I went to lunch today. I met two associates who work in my department - the frozen head and the back-up head. I am beginning to realise that there is deviousness afoot there. I have known these guys for quite a while now. They were talking, but as soon as I approached their table they stopped talking completely - and I do mean completely. They neither acknowledged me nor spoke to me. I sat down at the table next to them - as they didn't allow me to sit with them. Not another word was spoken. They eventually left with not even a "See you later, Steve!" Later, back at work, the head even looked a little apprehensive. Those guys seem to be as thick as thieves these days. They are extremely secretive. There is stuff going on in that department that will not bear the light of day. I have witnessed something of this magnitude before, so it is not just imagination. I don't know what is going on, but they are discussing something that they do not want getting around. I thought that it would be impolite not to eat with them, but they apparently did not want my presence at all.

This makes sense, actually. They did not seek me out when lunchtime arrived. This actually got to me, and ruined my afternoon. I felt worse than if I had actually been eating on my own. Being ignored is something that really cuts into me. Although I would like to find out what is behind it all. It did make me realise that these people are no friends of mine. They have put up walls. Their friendship is all surface gloss.

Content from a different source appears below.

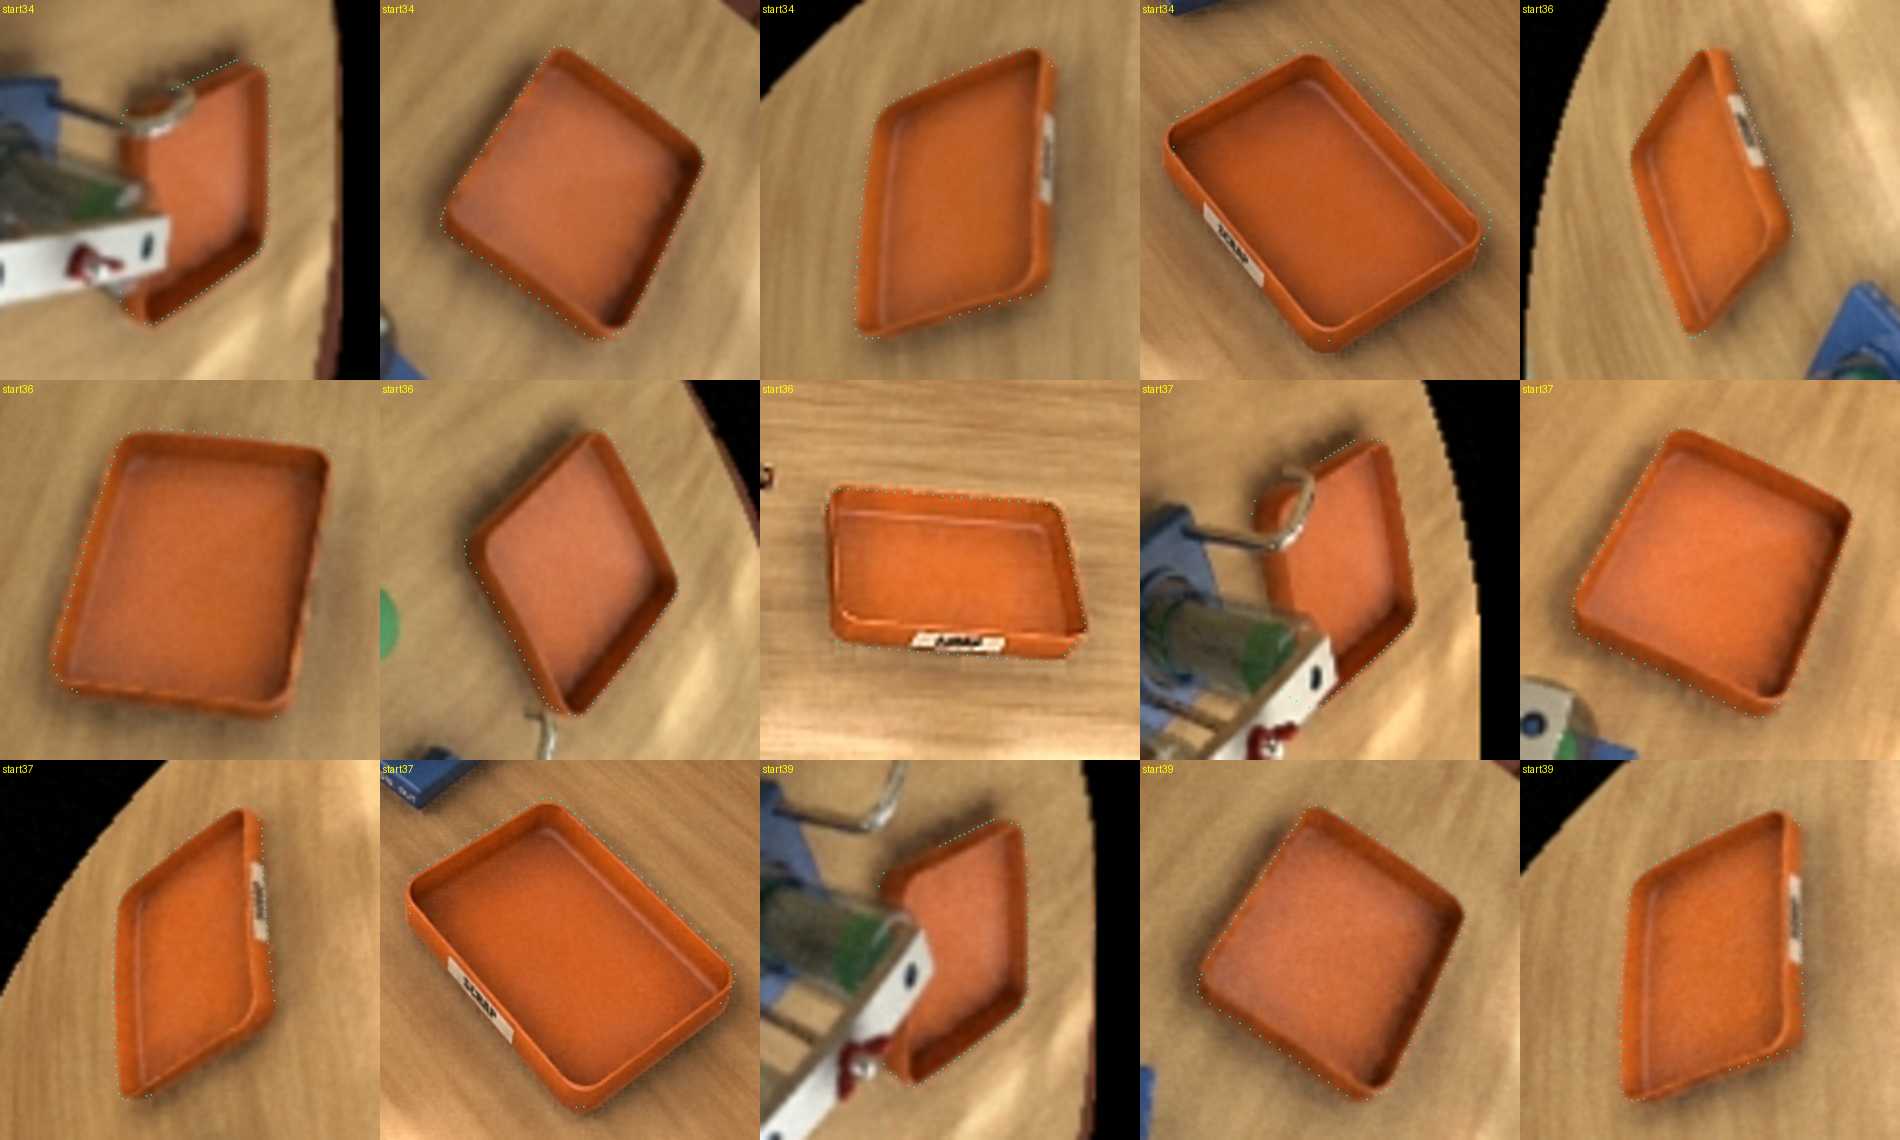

There seemed to be an awkwardness about the head afterwards. He may have been concerned that I may have overheard something. If anything is going on at all, it is probably concerned with promotion. I wish I cared. Whatever their problem is, they need to conceal it better. It is shit like this that makes me realise how much the human race sucks.

I really just want to go to work and earn money. All of the internal politics they can take and shove right up their ass. I'm not interested.

The CEO was in the papers last night. He said that he believed Krogers would make good profits in 07. I know how they are doing it, too. This is why I don't really care too much about the internal politics of the company. We are all in the same boat. We don't need to be creating walls between employees. It is creating cracks.

I am waiting for the time when the back-up head leaves. He is young and soon to graduate. The training he has received is a wasted exercise. I am just waiting for management to come crawling back to me for my help. I will then inform them of the training they promised me that I never received. They put me on the backburner and gave all of the training to this other guy. They have shoved me right down the bottom of the pile, probably because of my age. It doesn't affect my earnings one bit, but it affects my self-esteem. And it is also an exercise in interaction at work, and how people put you on a pedestal, and then knock you off again. One thing has remained constant, however - the amount of work expected from me. I'm not bugged - I'm left alone to finish it all. On the days when my manager is off work, I am left to work all day on my own. Is this orchestrated, I wonder! With no help, I have nobody to talk to - which equals more work done in less hours. That is how my mind was working today.

I have experience in grocery now. I may get a daytime job, and work part-time at the new Target store that is opening this spring/summer sometime. That would be marginally preferable to working full-time for a company that has no intention of offering me any overtime.